Now I can tell you’re totally thinking “but Noggy, that’s the shit you write. Are you sure this isn’t just a cheap plug disguised as a timely rant?” Maybe it is, maybe it isn’t. But my friendly neighborhood psychoanalyst bar tender assures me that at my discount McDonald’s coffee age, self-promotion and yelling at clouds are valid coping strategies. And my writing can’t sell itself. Apparently…

I’ve said this before and I’ll say it again, so many goddamn loss and grief riddled books feel like award bait these days. And yes, I’m sure I’m exaggerating, but those are the books that get all the press and attention and critical acclaim. Lola loves them, of course. She leaves them lying around to tempt me into reading them, talks about the exquisite writing and fabulous depth. How the authors turn a despondent phrase. How they rock gloomy readings. How they dress like 70’s era drapes. Flashes her… exquisite covers.  I never fall for her tricks. Grief and loss. Loss and grief. Real god damn life!

No thanks.

I’ve had my fill of real god damn life and I’m hungry for Mexican Mennonite tacos. And you should be as well.

Today’s non-grief filled Detonation happy hour(s) cocktail is the appropriately named A Short Trip To Hell.

  • 2 parts Peach Schnapps
  • 2 parts Strawberry Schnapps
  • 2 parts Wildberry Schnapps
  • 1 part Jagermeister
  • 8 parts Energy drink of Choice.

Shake the energy drink and Schnapps in a cocktail shaker filled with ice. Strain into a tumbler. Put the Jagermeister into a shot glass, drop in the shot, and take the express elevator to Hell.

Detonation #21: When Life Gives You Lemons…

You learn a lot about yourself. The first thing I learned is that I am undoubtably in the shit. It’s up to my neck. And I put myself there.

I’m debating over how specific to be. This is personal. It’s the hugest thing. To me anyway. Others have been through worse. There are refugees who’ve walked away from a lot more than I have. I can live in Noggy’s Pontiac Aztek if I have to.

But my creative engine is completely busted. I miss writing. I miss coaxing something real out of a few nebulous thoughts. Everything is sour now. I’ve always been the kind of person who can’t write if I’m too down or too giddy. I gotta be on an even keel.

When life gives you lemons…. Jesus, can I be real for a second? You likely gave those lemons to yourself. Life doesn’t have that kind of agency or punitive zeal. You made choices. You know what you did. Idiot.

So that’s the first thing you do. Kick the shit out of yourself. When life gives you lemons, shut up and eat your fucking lemons. Such is your penance, you villain. Taste good? You want some more? Here’s a whole goddamn ass ton. Pucker up, dirtbag.

Eventually you get will tired of eating shit. Or sour citrus. I’m confusing the metaphor but stay with me, I promise this will make sense. If you’re not in therapy by now, you probably should be, because this is when your shrink, with an empathetic head tilt, will say, “be kind to yourself.” Takes a few days or weeks for this to sink in, but when it does it’s a relief. Pour a little sugar in your glass, babe. You don’t gotta take it straight anymore because punishing yourself doesn’t actually fix anything. Drink up and watch Netflix.

With a little sweetness reintroduced into your life, you can make some room, a little space in your noggin where the creative magic can happen. But it doesn’t. And you don’t understand. You’re calm, you slept a whole 6 hours, your eyes are no longer swollen shut from crying. You study yourself in the mirror and sure it’s not the best you’ve ever looked but three drinks and you’d probably fuck you. So it’s not a self-esteem thing. You don’t hate yourself, yet there’s that flatness. Lemon juice and sugar. It’s nice, but not magical. Honestly the idea of lemonade is always better than the reality. Try that Netflix again.

Here’s the worst part, if I may be so vague. I can’t say everything will work out okay, because I have no clue.
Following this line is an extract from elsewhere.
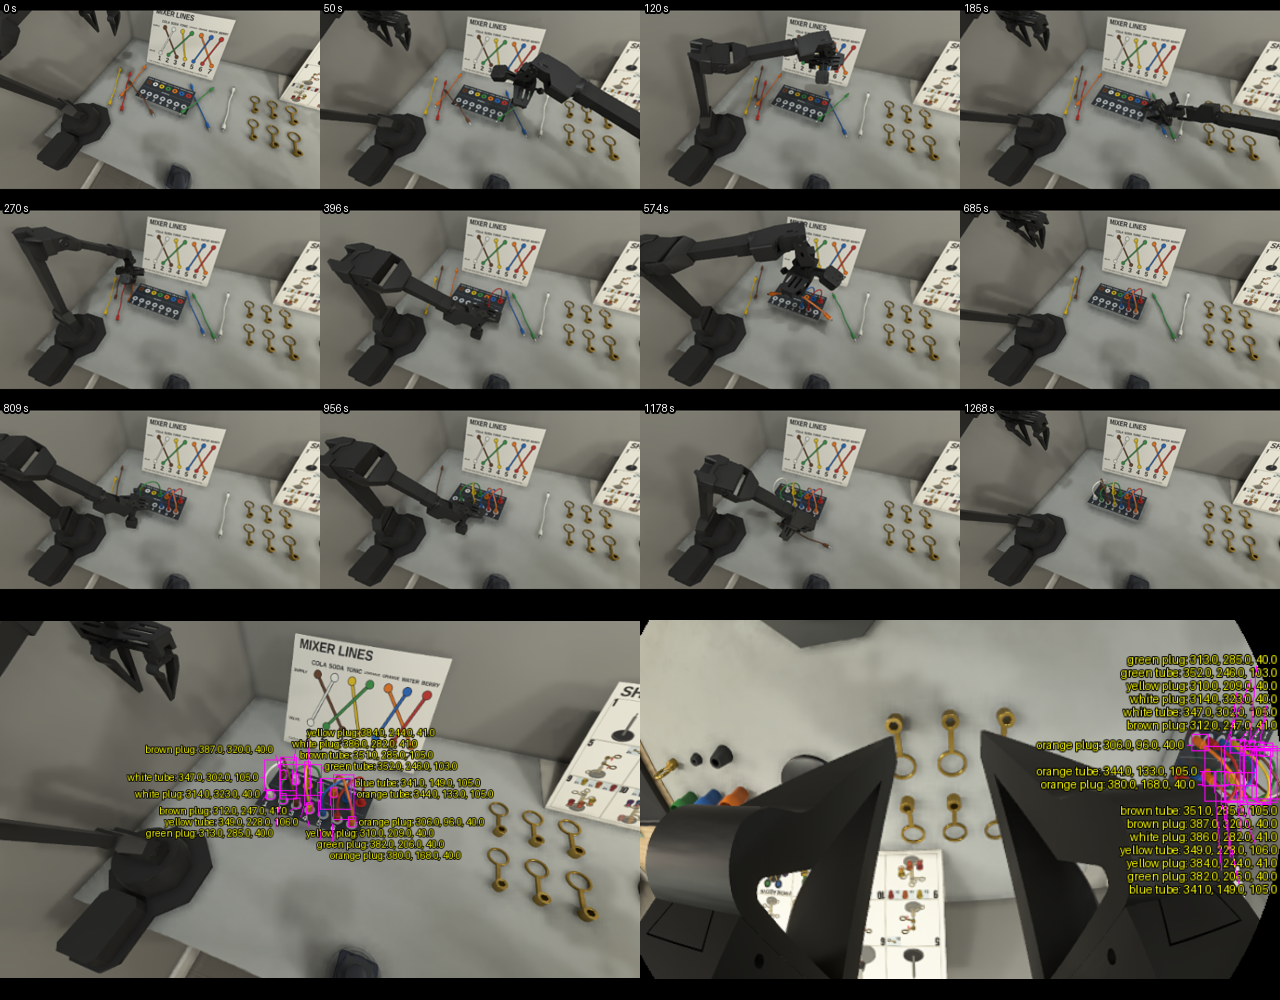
This isn’t a tidy step-by-step for how to navigate the biggest trauma of your life and keep working on your dumbass novel that seemed so important three months ago and has now dropped to the sub-basement level of your priorities.

But I miss my work. I can’t even watch Netflix because I can’t pay attention, even to the shower scene in Sex/Life. I miss writing more than I miss dick.

I said this isn’t a guide. More of a journey thus far and now you’re caught up. This is the first creative work I’ve done since my life exploded. It’s not creative magic, but I’m getting my thoughts down at least. The lemons though. They’re still here. They keep coming. And this, my friends, is what the sidecar was invented for.

2oz Cognac

1oz Triple Sec

1oz Lemon Juice

1/4oz Simple Syrup

Shake it up and shake it off. I just wrote something, bitches. I’ve still got it and so do you. Let it never be said that we don’t know what to do with our lemons.

Detonation #20: Sour Grapes

Everyone loves the idea of an egalitarian prize bestowed on a truly meritorious work of literature as determined by The People. Something like the Goodreads Choice Awards should be the ultimate in democracy, yet isn’t, for… reasons. So many reasons. Like Stephen King winning the horror award every year, even for his crime novels, ‘cause he’s the only fucking name anyone recognizes.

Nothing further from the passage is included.